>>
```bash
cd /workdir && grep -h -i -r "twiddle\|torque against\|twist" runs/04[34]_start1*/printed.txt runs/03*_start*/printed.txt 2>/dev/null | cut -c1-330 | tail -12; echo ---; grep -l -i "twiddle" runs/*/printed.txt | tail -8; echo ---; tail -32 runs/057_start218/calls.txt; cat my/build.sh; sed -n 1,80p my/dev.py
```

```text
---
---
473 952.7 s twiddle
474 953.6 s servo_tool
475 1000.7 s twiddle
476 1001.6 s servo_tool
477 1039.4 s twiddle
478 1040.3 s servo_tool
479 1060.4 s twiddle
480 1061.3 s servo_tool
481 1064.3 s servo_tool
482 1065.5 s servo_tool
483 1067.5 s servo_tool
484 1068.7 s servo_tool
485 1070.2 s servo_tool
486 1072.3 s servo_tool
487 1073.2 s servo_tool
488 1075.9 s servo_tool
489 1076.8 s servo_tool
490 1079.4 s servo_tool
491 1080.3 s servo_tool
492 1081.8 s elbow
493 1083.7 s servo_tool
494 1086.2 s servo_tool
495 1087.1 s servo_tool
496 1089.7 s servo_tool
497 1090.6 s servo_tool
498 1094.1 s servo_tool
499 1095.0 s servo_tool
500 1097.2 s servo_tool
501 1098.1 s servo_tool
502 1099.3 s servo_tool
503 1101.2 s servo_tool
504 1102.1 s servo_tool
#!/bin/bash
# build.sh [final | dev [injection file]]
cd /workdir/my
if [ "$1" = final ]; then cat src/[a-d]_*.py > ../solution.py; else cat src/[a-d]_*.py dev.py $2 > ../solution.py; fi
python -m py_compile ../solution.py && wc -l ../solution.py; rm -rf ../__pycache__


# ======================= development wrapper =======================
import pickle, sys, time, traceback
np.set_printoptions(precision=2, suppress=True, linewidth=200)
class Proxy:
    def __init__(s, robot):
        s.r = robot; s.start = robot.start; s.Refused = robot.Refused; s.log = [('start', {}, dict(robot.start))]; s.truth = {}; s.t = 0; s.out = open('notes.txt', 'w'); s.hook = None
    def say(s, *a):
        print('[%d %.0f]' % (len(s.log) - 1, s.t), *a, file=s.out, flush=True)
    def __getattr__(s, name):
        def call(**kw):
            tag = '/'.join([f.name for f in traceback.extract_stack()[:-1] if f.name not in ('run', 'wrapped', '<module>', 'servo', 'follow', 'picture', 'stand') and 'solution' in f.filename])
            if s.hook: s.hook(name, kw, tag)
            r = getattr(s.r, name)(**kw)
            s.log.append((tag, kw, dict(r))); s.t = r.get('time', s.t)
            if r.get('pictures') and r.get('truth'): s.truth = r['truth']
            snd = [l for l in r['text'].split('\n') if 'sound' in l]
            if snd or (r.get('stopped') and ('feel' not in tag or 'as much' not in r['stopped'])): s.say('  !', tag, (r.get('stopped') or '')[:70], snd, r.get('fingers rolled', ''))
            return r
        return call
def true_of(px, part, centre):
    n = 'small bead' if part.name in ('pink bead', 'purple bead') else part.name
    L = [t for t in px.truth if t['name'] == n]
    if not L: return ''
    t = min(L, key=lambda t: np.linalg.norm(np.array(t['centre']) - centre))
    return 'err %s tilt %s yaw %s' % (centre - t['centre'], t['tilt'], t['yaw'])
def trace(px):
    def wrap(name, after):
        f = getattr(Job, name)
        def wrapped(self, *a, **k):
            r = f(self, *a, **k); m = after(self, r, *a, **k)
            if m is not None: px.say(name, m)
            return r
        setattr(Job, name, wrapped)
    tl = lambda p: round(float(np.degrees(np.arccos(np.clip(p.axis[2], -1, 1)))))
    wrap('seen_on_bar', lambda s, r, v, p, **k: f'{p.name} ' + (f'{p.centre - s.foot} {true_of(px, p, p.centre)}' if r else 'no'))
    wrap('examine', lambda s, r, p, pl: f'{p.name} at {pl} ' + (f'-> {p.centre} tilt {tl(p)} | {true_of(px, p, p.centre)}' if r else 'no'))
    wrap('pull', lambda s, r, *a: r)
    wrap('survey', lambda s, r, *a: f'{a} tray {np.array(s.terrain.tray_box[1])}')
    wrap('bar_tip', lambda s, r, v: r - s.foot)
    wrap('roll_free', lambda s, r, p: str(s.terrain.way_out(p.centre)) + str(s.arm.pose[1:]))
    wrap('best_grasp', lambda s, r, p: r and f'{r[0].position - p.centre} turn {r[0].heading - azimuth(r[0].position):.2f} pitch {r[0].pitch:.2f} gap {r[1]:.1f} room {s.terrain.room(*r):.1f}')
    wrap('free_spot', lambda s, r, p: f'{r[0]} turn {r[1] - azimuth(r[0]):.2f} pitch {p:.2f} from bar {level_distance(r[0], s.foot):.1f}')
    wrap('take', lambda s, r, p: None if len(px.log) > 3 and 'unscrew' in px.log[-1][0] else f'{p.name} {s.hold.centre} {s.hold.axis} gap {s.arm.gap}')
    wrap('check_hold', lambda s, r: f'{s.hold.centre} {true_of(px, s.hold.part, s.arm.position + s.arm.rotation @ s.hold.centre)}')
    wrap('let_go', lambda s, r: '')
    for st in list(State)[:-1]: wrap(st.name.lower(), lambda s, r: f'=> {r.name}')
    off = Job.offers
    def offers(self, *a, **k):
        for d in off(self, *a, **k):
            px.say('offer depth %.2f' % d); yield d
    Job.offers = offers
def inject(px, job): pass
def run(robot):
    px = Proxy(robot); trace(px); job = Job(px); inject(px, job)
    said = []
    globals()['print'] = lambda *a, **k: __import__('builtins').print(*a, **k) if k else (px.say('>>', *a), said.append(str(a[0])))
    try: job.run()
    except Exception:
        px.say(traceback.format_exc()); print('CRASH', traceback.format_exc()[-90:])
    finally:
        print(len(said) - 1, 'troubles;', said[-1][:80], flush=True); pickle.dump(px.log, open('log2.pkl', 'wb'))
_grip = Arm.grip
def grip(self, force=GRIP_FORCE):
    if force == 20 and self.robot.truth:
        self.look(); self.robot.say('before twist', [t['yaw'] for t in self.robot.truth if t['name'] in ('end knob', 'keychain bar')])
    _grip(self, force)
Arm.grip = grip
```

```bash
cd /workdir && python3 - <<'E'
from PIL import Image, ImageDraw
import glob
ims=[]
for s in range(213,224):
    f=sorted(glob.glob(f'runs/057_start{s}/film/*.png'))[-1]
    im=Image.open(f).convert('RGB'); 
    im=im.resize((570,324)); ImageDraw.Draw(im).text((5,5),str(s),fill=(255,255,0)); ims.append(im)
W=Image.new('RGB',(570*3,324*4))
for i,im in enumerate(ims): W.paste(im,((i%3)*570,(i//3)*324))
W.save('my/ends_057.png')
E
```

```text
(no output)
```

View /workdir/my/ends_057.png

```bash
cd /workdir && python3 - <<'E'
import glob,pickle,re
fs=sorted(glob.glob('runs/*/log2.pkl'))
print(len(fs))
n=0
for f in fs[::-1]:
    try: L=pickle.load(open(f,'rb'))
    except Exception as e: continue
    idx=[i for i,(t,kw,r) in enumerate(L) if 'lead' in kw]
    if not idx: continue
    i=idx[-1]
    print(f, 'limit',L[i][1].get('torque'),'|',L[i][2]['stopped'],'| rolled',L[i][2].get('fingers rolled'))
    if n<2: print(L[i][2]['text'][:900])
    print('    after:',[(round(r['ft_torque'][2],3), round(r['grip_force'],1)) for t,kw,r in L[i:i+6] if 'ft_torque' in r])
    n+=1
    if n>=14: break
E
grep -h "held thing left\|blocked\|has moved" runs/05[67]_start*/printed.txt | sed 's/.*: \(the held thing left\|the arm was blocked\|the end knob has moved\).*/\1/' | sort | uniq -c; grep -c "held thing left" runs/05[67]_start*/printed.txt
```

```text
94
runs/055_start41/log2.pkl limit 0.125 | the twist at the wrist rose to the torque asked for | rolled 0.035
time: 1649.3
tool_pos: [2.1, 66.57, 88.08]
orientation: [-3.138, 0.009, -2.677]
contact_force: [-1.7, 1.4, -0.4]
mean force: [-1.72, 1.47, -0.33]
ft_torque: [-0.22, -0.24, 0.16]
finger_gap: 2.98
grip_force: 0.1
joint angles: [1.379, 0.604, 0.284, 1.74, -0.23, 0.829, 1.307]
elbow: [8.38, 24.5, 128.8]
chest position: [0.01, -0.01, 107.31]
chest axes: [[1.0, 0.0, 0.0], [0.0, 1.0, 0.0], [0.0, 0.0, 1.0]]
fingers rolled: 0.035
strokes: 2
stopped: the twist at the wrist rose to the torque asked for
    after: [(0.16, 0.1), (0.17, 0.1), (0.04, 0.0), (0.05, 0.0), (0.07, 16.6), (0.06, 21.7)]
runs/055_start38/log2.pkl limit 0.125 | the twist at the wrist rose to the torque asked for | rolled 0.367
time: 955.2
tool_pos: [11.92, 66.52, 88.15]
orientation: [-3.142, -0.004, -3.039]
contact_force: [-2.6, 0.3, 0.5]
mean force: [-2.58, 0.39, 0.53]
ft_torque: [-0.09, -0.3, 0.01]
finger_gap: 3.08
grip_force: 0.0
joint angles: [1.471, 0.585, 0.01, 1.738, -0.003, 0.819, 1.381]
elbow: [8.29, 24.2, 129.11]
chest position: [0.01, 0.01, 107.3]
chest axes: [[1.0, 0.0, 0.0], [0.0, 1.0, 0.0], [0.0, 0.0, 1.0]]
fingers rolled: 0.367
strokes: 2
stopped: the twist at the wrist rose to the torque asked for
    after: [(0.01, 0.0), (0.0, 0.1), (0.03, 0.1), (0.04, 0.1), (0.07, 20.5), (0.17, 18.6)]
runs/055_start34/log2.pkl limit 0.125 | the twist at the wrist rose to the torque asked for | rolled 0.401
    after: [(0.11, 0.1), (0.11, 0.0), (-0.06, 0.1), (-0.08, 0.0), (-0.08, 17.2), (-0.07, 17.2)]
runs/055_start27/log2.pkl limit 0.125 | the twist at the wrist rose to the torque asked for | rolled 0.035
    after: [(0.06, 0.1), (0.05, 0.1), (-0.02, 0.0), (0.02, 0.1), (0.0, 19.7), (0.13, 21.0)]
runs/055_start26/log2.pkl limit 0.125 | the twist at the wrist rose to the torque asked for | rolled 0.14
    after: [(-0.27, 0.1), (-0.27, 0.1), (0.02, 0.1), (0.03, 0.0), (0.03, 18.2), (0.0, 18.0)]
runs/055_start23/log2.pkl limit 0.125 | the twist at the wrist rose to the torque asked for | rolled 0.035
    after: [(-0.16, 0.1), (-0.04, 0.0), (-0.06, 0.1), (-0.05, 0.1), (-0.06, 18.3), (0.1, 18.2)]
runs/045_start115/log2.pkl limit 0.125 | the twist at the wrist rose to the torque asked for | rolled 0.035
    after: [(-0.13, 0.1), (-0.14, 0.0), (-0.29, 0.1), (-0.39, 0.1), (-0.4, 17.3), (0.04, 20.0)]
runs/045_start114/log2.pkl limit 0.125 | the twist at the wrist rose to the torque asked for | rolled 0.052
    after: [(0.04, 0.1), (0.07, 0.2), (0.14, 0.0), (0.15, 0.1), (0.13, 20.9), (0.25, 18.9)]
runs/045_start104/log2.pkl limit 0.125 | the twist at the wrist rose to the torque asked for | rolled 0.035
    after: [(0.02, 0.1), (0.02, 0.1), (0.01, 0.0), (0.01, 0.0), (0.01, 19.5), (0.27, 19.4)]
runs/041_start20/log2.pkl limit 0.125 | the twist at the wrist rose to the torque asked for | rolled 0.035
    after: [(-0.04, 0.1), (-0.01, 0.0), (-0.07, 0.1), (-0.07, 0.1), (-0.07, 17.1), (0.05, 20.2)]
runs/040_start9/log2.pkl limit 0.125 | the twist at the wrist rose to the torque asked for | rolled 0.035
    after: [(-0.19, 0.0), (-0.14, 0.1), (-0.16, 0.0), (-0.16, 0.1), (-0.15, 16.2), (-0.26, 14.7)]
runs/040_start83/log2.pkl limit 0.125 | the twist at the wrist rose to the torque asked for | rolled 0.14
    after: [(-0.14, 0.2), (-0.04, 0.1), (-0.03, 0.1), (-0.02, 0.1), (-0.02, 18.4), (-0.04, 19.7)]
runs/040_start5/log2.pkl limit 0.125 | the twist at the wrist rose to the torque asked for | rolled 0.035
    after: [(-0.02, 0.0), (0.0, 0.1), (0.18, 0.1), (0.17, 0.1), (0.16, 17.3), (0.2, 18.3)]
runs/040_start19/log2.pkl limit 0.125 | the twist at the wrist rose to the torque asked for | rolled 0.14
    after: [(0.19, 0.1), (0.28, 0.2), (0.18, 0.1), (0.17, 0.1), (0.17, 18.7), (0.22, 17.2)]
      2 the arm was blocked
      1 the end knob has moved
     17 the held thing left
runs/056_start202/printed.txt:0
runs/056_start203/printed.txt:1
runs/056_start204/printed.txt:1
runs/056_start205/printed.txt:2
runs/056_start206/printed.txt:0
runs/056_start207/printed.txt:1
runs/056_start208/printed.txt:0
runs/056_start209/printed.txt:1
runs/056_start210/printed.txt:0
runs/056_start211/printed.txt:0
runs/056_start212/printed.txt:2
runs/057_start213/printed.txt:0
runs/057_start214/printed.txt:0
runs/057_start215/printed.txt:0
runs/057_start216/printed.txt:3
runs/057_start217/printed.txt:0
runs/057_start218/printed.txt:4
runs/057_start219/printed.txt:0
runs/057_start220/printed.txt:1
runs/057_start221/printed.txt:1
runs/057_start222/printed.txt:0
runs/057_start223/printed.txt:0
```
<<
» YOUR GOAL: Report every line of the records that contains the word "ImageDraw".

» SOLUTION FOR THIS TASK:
from PIL import Image, ImageDraw
    im=im.resize((570,324)); ImageDraw.Draw(im).text((5,5),str(s),fill=(255,255,0)); ims.append(im)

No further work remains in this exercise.